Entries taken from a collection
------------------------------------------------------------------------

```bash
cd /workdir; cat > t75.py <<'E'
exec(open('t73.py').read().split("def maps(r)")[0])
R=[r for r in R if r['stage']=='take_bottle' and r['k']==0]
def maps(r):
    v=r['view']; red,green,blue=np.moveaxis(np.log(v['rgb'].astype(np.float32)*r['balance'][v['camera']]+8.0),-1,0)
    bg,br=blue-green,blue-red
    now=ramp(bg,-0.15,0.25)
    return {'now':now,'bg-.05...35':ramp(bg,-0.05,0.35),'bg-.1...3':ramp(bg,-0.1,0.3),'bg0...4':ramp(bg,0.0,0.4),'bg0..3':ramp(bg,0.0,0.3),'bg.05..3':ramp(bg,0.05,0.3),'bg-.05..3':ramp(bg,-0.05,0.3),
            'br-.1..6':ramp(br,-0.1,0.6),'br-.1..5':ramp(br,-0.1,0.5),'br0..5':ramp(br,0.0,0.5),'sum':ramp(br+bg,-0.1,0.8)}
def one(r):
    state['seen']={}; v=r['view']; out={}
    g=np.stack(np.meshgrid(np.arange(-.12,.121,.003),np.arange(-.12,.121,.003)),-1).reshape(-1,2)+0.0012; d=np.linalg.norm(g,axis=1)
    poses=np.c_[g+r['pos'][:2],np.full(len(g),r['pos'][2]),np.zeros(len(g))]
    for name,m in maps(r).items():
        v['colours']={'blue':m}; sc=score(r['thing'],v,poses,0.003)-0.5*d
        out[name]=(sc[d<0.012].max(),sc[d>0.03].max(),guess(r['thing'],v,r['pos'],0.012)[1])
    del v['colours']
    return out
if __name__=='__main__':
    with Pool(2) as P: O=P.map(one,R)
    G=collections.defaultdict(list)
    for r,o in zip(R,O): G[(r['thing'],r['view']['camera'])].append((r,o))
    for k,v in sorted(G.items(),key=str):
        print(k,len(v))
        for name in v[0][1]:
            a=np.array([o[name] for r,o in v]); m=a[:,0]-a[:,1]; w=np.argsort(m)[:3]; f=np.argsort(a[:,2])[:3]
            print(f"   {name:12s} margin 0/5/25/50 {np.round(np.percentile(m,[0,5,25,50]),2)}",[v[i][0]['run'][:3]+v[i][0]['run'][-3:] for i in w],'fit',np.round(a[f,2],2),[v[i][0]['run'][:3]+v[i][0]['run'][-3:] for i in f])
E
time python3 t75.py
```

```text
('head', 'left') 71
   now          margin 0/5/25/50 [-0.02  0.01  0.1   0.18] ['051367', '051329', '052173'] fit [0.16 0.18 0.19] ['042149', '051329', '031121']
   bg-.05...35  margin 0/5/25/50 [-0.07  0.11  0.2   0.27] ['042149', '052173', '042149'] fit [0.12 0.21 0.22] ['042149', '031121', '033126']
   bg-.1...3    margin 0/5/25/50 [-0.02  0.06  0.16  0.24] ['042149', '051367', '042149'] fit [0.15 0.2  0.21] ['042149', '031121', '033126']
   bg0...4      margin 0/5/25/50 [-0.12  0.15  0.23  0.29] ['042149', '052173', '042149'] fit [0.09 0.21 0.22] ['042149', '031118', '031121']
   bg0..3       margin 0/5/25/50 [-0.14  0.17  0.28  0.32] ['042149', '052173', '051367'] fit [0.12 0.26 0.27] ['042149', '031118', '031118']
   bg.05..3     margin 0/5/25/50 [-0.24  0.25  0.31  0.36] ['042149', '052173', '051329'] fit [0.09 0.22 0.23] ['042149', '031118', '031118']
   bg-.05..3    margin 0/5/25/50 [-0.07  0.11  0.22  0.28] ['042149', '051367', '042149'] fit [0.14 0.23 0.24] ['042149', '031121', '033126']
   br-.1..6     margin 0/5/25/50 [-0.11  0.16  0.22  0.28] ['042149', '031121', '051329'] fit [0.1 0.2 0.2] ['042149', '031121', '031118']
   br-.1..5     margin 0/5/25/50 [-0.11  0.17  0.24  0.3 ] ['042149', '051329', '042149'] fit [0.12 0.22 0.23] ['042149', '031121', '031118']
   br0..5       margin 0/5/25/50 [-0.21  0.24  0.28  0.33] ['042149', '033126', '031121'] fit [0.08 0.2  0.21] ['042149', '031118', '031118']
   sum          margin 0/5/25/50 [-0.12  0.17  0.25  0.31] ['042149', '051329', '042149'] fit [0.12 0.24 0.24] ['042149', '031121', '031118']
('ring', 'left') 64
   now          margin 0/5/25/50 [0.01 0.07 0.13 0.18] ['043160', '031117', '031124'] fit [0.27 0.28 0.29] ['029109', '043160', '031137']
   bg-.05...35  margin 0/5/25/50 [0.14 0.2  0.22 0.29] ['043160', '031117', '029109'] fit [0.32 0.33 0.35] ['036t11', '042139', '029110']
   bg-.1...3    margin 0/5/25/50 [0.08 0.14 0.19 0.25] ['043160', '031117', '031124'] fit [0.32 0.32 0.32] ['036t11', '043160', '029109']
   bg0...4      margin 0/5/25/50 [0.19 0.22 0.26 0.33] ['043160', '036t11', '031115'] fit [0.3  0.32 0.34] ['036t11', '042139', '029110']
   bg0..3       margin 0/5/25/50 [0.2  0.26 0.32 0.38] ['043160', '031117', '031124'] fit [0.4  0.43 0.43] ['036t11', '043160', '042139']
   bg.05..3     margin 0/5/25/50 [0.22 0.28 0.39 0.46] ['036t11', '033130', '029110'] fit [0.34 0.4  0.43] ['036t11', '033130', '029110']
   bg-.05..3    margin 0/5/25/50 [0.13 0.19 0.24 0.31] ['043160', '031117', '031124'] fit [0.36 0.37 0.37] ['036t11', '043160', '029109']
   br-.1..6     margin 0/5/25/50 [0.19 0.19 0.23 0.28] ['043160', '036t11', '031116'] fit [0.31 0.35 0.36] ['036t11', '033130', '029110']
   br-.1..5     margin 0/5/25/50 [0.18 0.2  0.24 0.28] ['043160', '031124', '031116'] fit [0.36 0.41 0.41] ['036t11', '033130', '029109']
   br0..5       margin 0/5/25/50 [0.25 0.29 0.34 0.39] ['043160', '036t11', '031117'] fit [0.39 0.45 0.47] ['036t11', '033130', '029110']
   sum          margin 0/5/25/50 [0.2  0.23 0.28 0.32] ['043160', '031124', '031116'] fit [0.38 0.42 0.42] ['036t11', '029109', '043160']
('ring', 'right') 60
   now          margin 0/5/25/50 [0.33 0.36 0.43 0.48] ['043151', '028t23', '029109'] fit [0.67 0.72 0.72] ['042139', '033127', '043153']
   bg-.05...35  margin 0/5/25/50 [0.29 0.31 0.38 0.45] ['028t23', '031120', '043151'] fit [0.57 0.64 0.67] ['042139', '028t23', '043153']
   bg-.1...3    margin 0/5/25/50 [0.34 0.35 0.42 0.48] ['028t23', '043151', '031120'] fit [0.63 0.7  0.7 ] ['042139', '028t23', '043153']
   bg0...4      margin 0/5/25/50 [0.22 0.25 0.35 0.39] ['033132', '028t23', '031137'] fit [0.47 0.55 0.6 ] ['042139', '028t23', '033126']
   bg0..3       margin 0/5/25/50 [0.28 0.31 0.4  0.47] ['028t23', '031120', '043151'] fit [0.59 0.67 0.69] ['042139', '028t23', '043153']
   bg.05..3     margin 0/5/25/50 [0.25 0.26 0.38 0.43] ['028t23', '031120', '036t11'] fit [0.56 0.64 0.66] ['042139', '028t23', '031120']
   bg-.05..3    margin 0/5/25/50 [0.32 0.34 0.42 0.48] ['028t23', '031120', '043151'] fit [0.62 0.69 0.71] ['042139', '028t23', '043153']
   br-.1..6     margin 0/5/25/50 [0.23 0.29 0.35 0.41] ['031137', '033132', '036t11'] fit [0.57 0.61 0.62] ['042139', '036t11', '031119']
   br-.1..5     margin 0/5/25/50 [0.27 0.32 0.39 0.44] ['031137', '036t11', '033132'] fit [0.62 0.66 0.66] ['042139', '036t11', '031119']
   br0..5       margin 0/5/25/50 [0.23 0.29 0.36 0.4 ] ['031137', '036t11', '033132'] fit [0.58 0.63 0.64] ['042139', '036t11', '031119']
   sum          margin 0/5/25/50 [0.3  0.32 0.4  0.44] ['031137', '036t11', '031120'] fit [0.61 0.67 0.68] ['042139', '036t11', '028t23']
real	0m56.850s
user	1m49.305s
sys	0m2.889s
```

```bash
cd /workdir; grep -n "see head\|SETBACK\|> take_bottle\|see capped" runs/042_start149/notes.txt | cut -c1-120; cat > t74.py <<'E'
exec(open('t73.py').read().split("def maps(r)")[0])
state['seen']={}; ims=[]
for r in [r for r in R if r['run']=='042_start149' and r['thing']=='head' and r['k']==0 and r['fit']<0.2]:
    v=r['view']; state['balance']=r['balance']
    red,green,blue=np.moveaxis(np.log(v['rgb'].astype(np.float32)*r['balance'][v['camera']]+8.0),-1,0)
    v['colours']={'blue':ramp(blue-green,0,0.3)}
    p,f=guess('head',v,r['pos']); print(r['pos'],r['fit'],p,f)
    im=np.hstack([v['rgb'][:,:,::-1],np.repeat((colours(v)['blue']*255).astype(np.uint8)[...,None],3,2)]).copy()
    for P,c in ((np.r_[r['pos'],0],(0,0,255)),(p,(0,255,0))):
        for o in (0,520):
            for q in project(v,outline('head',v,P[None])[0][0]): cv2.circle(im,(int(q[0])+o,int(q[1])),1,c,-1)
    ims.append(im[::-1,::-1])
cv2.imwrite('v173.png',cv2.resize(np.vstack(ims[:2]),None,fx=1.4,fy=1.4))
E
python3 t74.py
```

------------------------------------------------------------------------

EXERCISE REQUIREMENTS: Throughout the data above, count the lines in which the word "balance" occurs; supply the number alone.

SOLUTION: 3